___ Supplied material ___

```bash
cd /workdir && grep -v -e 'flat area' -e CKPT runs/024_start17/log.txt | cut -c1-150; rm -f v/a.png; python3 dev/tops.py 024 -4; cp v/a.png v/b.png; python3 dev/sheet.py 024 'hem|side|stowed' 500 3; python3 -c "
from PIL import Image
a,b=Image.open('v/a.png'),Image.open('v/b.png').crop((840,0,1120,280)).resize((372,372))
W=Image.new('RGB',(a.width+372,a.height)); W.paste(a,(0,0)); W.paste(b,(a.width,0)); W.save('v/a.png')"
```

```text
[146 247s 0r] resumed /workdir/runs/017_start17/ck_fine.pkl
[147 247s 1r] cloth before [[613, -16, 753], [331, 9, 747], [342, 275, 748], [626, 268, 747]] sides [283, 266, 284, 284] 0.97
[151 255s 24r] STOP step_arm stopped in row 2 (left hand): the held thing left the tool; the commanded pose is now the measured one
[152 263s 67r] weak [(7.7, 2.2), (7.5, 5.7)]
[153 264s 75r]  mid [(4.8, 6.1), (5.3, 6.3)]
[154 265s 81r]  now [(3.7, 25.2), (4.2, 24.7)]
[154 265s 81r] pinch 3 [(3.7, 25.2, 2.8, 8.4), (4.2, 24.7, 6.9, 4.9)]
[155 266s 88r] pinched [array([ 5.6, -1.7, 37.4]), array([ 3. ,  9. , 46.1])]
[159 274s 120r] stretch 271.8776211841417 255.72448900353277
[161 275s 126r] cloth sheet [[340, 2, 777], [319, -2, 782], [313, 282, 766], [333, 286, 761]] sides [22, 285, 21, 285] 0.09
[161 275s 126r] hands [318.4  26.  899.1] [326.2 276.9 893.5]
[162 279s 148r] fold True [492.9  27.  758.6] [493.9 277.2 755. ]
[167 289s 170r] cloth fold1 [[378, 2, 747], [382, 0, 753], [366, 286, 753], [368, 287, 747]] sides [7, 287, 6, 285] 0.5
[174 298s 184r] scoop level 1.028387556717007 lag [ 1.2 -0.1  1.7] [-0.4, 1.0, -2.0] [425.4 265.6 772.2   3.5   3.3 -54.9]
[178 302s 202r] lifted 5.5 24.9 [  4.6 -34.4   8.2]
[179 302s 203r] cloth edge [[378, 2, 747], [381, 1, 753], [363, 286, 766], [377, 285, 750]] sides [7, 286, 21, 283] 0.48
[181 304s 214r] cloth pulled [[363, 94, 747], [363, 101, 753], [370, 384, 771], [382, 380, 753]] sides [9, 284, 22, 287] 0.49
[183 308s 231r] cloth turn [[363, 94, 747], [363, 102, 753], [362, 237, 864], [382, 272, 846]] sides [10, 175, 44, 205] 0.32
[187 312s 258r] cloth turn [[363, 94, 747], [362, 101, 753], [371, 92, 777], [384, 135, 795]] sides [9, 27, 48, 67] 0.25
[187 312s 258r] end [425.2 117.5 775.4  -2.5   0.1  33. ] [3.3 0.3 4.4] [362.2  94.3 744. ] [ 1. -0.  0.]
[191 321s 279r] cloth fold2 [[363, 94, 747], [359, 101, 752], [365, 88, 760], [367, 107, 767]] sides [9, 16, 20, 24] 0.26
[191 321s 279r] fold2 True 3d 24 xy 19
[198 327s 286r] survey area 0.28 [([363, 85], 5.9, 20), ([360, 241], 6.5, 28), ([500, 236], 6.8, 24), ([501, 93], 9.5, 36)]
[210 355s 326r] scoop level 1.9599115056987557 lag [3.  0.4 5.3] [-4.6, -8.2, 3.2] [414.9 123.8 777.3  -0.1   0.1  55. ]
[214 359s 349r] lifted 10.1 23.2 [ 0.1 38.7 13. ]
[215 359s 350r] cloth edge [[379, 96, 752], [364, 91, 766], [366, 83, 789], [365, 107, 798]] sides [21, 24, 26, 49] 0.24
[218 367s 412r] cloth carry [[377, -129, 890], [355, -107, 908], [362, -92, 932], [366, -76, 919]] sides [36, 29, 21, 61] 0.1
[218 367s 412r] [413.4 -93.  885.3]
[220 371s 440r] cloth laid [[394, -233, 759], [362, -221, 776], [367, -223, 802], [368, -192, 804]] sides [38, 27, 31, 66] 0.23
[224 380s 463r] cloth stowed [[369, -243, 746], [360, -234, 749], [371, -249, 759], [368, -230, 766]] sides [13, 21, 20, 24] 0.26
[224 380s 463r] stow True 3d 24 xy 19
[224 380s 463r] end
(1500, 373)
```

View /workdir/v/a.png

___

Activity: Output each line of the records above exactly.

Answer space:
```bash
cd /workdir && grep -v -e 'flat area' -e CKPT runs/024_start17/log.txt | cut -c1-150; rm -f v/a.png; python3 dev/tops.py 024 -4; cp v/a.png v/b.png; python3 dev/sheet.py 024 'hem|side|stowed' 500 3; python3 -c "
from PIL import Image
a,b=Image.open('v/a.png'),Image.open('v/b.png').crop((840,0,1120,280)).resize((372,372))
W=Image.new('RGB',(a.width+372,a.height)); W.paste(a,(0,0)); W.paste(b,(a.width,0)); W.save('v/a.png')"
```

```text
[146 247s 0r] resumed /workdir/runs/017_start17/ck_fine.pkl
[147 247s 1r] cloth before [[613, -16, 753], [331, 9, 747], [342, 275, 748], [626, 268, 747]] sides [283, 266, 284, 284] 0.97
[151 255s 24r] STOP step_arm stopped in row 2 (left hand): the held thing left the tool; the commanded pose is now the measured one
[152 263s 67r] weak [(7.7, 2.2), (7.5, 5.7)]
[153 264s 75r]  mid [(4.8, 6.1), (5.3, 6.3)]
[154 265s 81r]  now [(3.7, 25.2), (4.2, 24.7)]
[154 265s 81r] pinch 3 [(3.7, 25.2, 2.8, 8.4), (4.2, 24.7, 6.9, 4.9)]
[155 266s 88r] pinched [array([ 5.6, -1.7, 37.4]), array([ 3. ,  9. , 46.1])]
[159 274s 120r] stretch 271.8776211841417 255.72448900353277
[161 275s 126r] cloth sheet [[340, 2, 777], [319, -2, 782], [313, 282, 766], [333, 286, 761]] sides [22, 285, 21, 285] 0.09
[161 275s 126r] hands [318.4  26.  899.1] [326.2 276.9 893.5]
[162 279s 148r] fold True [492.9  27.  758.6] [493.9 277.2 755. ]
[167 289s 170r] cloth fold1 [[378, 2, 747], [382, 0, 753], [366, 286, 753], [368, 287, 747]] sides [7, 287, 6, 285] 0.5
[174 298s 184r] scoop level 1.028387556717007 lag [ 1.2 -0.1  1.7] [-0.4, 1.0, -2.0] [425.4 265.6 772.2   3.5   3.3 -54.9]
[178 302s 202r] lifted 5.5 24.9 [  4.6 -34.4   8.2]
[179 302s 203r] cloth edge [[378, 2, 747], [381, 1, 753], [363, 286, 766], [377, 285, 750]] sides [7, 286, 21, 283] 0.48
[181 304s 214r] cloth pulled [[363, 94, 747], [363, 101, 753], [370, 384, 771], [382, 380, 753]] sides [9, 284, 22, 287] 0.49
[183 308s 231r] cloth turn [[363, 94, 747], [363, 102, 753], [362, 237, 864], [382, 272, 846]] sides [10, 175, 44, 205] 0.32
[187 312s 258r] cloth turn [[363, 94, 747], [362, 101, 753], [371, 92, 777], [384, 135, 795]] sides [9, 27, 48, 67] 0.25
[187 312s 258r] end [425.2 117.5 775.4  -2.5   0.1  33. ] [3.3 0.3 4.4] [362.2  94.3 744. ] [ 1. -0.  0.]
[191 321s 279r] cloth fold2 [[363, 94, 747], [359, 101, 752], [365, 88, 760], [367, 107, 767]] sides [9, 16, 20, 24] 0.26
[191 321s 279r] fold2 True 3d 24 xy 19
[198 327s 286r] survey area 0.28 [([363, 85], 5.9, 20), ([360, 241], 6.5, 28), ([500, 236], 6.8, 24), ([501, 93], 9.5, 36)]
[210 355s 326r] scoop level 1.9599115056987557 lag [3.  0.4 5.3] [-4.6, -8.2, 3.2] [414.9 123.8 777.3  -0.1   0.1  55. ]
[214 359s 349r] lifted 10.1 23.2 [ 0.1 38.7 13. ]
[215 359s 350r] cloth edge [[379, 96, 752], [364, 91, 766], [366, 83, 789], [365, 107, 798]] sides [21, 24, 26, 49] 0.24
[218 367s 412r] cloth carry [[377, -129, 890], [355, -107, 908], [362, -92, 932], [366, -76, 919]] sides [36, 29, 21, 61] 0.1
[218 367s 412r] [413.4 -93.  885.3]
[220 371s 440r] cloth laid [[394, -233, 759], [362, -221, 776], [367, -223, 802], [368, -192, 804]] sides [38, 27, 31, 66] 0.23
[224 380s 463r] cloth stowed [[369, -243, 746], [360, -234, 749], [371, -249, 759], [368, -230, 766]] sides [13, 21, 20, 24] 0.26
[224 380s 463r] stow True 3d 24 xy 19
[224 380s 463r] end
(1500, 373)
```

View /workdir/v/a.png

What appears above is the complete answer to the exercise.